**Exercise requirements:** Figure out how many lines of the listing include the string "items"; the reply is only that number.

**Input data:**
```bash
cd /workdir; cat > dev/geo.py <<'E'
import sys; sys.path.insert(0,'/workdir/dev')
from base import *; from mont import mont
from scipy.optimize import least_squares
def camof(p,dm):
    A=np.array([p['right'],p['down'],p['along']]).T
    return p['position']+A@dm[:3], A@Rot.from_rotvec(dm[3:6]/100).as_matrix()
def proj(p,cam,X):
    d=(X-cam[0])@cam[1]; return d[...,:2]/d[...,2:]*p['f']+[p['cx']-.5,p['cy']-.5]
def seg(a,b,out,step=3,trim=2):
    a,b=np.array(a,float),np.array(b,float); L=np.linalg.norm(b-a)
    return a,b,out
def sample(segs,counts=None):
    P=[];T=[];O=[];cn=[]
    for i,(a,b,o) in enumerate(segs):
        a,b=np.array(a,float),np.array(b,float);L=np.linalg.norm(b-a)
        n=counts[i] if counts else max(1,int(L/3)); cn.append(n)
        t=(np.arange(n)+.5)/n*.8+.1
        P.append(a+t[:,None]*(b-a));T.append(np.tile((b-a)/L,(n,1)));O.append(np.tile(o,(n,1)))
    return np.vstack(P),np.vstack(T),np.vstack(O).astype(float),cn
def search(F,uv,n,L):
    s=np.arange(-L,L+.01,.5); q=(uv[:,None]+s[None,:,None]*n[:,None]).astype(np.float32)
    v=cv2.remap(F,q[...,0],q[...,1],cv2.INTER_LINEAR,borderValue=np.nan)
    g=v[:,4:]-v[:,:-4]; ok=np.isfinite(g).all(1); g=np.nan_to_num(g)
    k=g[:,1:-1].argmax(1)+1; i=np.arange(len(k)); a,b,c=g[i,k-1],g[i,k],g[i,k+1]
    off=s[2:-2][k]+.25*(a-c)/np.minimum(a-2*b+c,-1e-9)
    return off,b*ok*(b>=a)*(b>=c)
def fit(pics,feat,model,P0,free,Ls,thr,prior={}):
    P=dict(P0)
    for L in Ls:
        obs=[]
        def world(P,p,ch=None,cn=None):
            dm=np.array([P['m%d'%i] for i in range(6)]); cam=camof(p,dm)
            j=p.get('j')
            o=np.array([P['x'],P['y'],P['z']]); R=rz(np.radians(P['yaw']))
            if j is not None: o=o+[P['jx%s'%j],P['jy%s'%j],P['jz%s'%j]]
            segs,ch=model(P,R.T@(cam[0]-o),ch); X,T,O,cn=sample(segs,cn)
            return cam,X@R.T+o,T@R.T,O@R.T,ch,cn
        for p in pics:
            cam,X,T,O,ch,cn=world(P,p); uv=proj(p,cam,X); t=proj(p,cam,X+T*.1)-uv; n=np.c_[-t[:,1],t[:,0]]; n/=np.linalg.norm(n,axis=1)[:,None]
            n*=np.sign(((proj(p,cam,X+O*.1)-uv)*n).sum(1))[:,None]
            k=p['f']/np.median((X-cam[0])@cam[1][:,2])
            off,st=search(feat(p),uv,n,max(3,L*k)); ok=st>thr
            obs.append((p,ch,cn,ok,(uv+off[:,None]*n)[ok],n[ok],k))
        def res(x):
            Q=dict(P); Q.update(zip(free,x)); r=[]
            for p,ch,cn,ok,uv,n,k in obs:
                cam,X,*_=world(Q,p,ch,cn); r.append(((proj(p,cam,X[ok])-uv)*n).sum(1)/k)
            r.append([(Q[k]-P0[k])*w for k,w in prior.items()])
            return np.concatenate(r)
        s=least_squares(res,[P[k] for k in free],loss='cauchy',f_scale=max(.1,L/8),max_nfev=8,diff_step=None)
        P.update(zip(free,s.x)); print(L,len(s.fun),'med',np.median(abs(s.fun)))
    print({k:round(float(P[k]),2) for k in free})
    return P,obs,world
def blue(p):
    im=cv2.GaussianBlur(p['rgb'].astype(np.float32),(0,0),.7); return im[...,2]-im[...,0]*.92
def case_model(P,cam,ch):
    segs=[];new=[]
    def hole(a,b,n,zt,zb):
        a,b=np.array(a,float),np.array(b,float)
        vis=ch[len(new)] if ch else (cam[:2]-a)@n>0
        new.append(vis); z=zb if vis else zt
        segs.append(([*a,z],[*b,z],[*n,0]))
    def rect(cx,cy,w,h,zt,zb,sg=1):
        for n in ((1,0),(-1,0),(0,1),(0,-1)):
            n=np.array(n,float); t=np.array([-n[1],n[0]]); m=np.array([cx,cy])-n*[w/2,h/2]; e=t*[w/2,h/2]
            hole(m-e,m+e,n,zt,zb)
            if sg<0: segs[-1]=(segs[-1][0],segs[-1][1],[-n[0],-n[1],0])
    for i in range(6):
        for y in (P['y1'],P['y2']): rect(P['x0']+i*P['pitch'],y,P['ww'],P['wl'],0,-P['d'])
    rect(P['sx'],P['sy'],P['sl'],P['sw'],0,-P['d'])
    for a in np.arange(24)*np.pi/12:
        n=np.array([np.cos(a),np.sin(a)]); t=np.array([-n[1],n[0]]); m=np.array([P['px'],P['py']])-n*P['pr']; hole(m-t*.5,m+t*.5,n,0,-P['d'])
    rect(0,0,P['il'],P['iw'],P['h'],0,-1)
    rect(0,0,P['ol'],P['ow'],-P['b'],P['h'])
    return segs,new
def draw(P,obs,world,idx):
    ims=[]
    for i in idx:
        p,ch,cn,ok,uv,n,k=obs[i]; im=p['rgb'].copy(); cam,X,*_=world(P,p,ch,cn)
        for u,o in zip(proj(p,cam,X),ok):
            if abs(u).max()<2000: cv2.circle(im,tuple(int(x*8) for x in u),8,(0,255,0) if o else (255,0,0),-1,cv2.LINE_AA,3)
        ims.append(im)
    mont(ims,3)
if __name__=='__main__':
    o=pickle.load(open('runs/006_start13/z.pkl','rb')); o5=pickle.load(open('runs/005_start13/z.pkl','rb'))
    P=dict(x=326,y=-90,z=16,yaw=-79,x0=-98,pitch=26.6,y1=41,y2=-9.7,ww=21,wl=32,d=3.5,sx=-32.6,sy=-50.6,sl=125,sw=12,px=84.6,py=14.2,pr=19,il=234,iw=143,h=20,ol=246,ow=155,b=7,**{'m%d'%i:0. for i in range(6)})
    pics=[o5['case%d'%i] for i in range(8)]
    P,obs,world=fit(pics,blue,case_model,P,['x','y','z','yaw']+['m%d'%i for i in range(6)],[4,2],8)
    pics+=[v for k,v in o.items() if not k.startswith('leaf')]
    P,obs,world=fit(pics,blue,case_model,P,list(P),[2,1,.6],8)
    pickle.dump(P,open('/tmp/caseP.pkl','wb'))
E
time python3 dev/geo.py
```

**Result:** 2